Vital Revivals
The Revivals lineup announced on Thursday for this year’s New York Film Festival includes new restorations of Robert Bresson’s Four Nights of a Dreamer (1971), Frederick Wiseman’s Model (1981), Lino Brocka’s Bona (1980), and Zeinabu irene Davis’s Compensation (1999), which Kevin Thomas hailed in the Los Angeles Times as “an important achievement, illuminating and captivating.” Meantime, much of this week has been spent reflecting on the lives and work of Gena Rowlands, who died on August 14, and Alain Delon, who passed away just four days later.
- Introducing its current series Paramount in the 1970s, MoMA reminds us that it was the “massive success” of Francis Ford Coppola’s The Godfather (1972) that allowed the studio to become “a gateway for some of the most mature, risk-taking films” of that decade. The film and its sequel, The Godfather: Part II (1974), will screen not only at MoMA but also at the Belcourt in Nashville as part of its Essential Coppola series. For the Atlantic, Mark Asch revisits the film Coppola slipped in between the two parts of his mafia epic. “Though recent appreciations of The Conversation [1974] have aptly drawn parallels between the film and our semi-voluntary participation in the digital panopticon half a century on,” writes Asch, “Coppola’s film is more precisely a reflection of how surveillance shapes the power imbalances that define the world of work.”
- When Coppola saw Not a Pretty Picture (1975), he signed its young director, Martha Coolidge, to a deal at American Zoetrope. “That was the real surprise,” Coolidge tells Jim Hemphill at IndieWire. “This isn’t exactly the kind of film that you would think was an open door to Hollywood.” She walked through that door, though, and made Valley Girl (1983) with Nicolas Cage, Real Genius (1985) with Val Kilmer, and Rambling Rose (1991) with Laura Dern. Not a Pretty Picture blends a reenactment of Coolidge’s rape in 1962 with discussions with the cast about what they’re going through. “Coolidge’s seminal film is a fascinating window onto another time,” writes Molly Haskell for our new release, “but alas, Not a Pretty Picture also seems horribly contemporary, shudder-inducing in its relevance.”
- In John M. Stahl’s Leave Her to Heaven (1945), Gene Tierney plays an eye-catching socialite whose desire to secure some time alone with her new husband leads her to commit what crime novelist Megan Abbott calls “one of the wickedest acts in movie history.” It’s playing in our Vacation Noir program on the Criterion Channel, and Sean Burns has taken another look at it for Crooked Marquee, noting that the film “looks and sounds like what were commonly referred to as ‘women’s pictures’ back in the day, yet its soul lies in the moody, psychological wreckage of the era’s most remorseless crime stories.” Burns also notes that in his 1945 review for the New York Times, Bosley Crowther “called Leave Her to Heaven ‘plainly a piece of cheap fiction done up in Technicolor and expensive sets,’ as if that isn’t what’s so awesome about it.”
- Asghar Farhadi’s first two features, Dancing in the Dust (2003) and Beautiful City (2004), are finally available in the U.S. on Blu-ray and via streaming, prompting Jonathan Kirshner’s thorough and insightful overview of the oeuvre in the Boston Review.
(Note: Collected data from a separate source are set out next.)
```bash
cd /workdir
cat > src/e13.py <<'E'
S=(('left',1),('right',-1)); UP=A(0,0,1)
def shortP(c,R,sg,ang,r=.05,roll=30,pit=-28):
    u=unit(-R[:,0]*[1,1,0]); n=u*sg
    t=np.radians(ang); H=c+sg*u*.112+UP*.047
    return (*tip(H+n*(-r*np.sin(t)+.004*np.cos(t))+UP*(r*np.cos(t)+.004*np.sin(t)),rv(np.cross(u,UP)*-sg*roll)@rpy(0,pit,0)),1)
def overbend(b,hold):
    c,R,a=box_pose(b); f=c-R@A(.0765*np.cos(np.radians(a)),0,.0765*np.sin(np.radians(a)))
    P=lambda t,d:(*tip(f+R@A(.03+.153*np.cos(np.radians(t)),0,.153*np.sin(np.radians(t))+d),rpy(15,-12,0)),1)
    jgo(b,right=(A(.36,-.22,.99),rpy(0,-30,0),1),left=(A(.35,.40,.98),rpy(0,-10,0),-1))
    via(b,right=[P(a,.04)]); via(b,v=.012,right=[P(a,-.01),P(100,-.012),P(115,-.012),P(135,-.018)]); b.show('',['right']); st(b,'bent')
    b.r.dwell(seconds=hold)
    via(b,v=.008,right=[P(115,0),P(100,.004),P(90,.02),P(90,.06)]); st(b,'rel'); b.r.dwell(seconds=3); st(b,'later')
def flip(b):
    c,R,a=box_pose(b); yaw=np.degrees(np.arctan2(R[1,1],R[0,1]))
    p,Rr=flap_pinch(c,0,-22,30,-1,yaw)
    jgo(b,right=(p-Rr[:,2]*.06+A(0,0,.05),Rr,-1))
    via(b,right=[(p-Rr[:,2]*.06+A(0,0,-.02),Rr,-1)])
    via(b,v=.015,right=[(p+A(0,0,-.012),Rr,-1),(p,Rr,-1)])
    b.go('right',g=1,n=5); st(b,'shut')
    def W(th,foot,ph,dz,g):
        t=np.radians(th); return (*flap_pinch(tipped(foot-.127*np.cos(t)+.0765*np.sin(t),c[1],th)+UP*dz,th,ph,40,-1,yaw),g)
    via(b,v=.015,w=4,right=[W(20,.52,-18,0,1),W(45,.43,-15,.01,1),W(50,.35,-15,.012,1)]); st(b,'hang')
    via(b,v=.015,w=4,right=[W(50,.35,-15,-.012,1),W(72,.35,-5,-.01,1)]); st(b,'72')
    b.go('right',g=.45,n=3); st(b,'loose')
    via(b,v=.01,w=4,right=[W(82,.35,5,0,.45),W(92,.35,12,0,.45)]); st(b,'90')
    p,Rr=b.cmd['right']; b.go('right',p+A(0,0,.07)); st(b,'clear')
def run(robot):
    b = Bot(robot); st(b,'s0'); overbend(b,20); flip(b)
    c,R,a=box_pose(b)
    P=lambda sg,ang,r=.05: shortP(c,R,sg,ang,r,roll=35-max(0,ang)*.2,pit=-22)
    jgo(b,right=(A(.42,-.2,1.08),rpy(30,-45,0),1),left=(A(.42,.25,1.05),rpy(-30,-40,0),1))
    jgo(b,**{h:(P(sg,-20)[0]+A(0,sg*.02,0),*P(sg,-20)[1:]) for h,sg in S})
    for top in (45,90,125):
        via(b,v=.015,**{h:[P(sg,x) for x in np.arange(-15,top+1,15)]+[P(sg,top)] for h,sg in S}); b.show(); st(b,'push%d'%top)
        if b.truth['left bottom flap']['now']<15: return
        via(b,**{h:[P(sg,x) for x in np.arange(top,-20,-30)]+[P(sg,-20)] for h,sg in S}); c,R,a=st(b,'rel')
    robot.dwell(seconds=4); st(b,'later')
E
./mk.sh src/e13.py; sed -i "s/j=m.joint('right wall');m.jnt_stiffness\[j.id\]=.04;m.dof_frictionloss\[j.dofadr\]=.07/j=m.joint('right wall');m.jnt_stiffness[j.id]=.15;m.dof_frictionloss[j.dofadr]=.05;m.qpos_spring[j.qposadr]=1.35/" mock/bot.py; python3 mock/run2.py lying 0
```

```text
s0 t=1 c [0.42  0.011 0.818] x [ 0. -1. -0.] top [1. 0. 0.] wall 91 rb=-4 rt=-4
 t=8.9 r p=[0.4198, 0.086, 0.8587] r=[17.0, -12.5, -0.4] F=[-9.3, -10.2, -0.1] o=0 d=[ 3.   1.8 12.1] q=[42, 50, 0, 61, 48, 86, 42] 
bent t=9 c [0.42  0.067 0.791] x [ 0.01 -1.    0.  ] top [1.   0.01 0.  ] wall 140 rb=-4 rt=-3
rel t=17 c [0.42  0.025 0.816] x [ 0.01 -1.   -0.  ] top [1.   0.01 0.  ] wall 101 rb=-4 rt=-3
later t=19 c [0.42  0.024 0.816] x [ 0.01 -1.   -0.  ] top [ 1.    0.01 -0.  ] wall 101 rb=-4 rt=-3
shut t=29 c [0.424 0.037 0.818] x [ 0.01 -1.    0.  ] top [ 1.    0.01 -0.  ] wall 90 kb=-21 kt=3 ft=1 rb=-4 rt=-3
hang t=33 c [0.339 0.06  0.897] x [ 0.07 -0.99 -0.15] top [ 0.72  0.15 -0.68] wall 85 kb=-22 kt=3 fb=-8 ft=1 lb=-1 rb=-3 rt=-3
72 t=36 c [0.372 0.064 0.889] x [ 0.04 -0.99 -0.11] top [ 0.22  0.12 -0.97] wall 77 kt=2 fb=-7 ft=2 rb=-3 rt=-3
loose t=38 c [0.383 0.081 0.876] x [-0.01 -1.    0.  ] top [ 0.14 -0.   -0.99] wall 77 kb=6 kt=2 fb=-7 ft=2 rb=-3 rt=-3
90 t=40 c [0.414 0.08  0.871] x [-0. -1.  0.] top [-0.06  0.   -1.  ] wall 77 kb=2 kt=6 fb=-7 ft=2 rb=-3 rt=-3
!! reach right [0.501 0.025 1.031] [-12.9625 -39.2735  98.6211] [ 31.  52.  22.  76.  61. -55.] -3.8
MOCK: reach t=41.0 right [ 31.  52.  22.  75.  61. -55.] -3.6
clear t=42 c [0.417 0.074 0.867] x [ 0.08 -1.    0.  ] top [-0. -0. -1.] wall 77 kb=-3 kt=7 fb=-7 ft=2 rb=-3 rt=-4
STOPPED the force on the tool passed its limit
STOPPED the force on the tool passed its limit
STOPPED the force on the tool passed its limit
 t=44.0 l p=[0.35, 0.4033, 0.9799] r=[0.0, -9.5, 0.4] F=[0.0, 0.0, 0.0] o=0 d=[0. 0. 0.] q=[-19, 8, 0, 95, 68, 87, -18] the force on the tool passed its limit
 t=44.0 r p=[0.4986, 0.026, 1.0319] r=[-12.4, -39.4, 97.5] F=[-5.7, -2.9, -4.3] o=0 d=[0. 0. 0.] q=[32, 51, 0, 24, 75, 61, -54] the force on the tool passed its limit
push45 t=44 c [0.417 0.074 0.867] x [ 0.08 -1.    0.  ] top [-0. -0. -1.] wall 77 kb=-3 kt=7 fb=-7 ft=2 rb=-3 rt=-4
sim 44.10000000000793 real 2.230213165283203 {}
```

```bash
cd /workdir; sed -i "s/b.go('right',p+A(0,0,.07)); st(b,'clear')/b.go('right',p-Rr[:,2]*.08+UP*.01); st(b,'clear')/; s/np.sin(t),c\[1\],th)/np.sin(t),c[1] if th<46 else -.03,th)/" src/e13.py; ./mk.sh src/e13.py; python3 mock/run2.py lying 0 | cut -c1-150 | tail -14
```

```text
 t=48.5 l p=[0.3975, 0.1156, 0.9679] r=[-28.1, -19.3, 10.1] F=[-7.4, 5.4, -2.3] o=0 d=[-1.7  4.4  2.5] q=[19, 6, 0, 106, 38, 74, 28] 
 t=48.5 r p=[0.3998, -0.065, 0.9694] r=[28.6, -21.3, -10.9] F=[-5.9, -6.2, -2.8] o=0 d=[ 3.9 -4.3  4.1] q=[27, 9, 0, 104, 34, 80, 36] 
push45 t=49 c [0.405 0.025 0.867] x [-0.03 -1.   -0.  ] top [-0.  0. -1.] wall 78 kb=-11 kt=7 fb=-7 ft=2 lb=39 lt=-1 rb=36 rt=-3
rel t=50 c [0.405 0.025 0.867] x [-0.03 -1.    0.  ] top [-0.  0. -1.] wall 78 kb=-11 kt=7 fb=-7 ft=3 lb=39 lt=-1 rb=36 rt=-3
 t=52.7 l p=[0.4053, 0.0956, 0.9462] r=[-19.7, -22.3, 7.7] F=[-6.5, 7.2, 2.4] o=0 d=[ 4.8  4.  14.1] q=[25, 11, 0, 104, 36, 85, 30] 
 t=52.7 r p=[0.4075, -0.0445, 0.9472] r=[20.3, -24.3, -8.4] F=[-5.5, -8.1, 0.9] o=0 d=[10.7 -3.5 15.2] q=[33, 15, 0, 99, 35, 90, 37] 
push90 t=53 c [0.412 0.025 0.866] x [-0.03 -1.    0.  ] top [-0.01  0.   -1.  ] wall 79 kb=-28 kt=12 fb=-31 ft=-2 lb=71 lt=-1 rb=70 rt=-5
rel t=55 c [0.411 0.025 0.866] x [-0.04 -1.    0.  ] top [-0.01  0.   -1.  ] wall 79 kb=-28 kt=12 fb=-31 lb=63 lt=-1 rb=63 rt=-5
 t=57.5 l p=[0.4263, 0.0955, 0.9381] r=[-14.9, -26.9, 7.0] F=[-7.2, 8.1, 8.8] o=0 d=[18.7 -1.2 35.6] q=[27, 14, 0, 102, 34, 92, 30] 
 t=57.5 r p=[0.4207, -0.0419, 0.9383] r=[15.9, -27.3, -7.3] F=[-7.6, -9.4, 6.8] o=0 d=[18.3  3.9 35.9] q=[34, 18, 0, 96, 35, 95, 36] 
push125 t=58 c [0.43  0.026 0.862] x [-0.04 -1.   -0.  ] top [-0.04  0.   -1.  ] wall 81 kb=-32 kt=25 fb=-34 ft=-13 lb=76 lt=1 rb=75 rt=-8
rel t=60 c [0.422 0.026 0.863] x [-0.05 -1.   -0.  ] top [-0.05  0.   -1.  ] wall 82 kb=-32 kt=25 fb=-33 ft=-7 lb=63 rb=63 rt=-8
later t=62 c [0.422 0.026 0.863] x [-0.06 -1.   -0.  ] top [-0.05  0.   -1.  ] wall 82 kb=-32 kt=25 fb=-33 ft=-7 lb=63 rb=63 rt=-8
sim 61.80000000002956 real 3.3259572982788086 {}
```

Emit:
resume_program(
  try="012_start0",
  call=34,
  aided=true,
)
Kirshner takes us from Farhadi’s years as a theater student at the University of Tehran through an appreciation of the Oscar-winning films A Separation (2011) and The Salesman (2016) to the present precarious moment. Farhadi has described himself as “a filmmaker who ‘places a question mark’ with his movies, for which he doesn’t have ‘definite answers,’” writes Kirshner, adding that his “searing, searching, social dramas are all the more remarkable for having been produced under one of the most draconian (and punitive) censorship regimes in the world; the writer-director has navigated a tightrope that may finally be fraying under his feet.”
- The American Cinematheque’s Jacques Rozier retrospective will run from August 31 through September 11, and writing for Film Comment, Beatrice Loayza calls Adieu Philippine (1962) “a quintessential summer movie. And like all of Rozier’s films, it’s a roving, improv-heavy hangout sesh anchored by a neorealist sensibility. It’s also deceptively frothy, as hiding beneath its vibrant holiday vibe, complemented by flamenco guitar and the frisky rapport of its central love triangle, are undercurrents of profound anxiety. The coy relationship drama, carried out by naturalistic performances, recalls the romantic intrigues of Eric Rohmer or Jean Eustache, while the film’s loose-limbed structure and jazzy flow are redolent of Jacques Rivette.” But underneath Rozier’s “comic impulses are serious existential inquiries into questions of freedom.”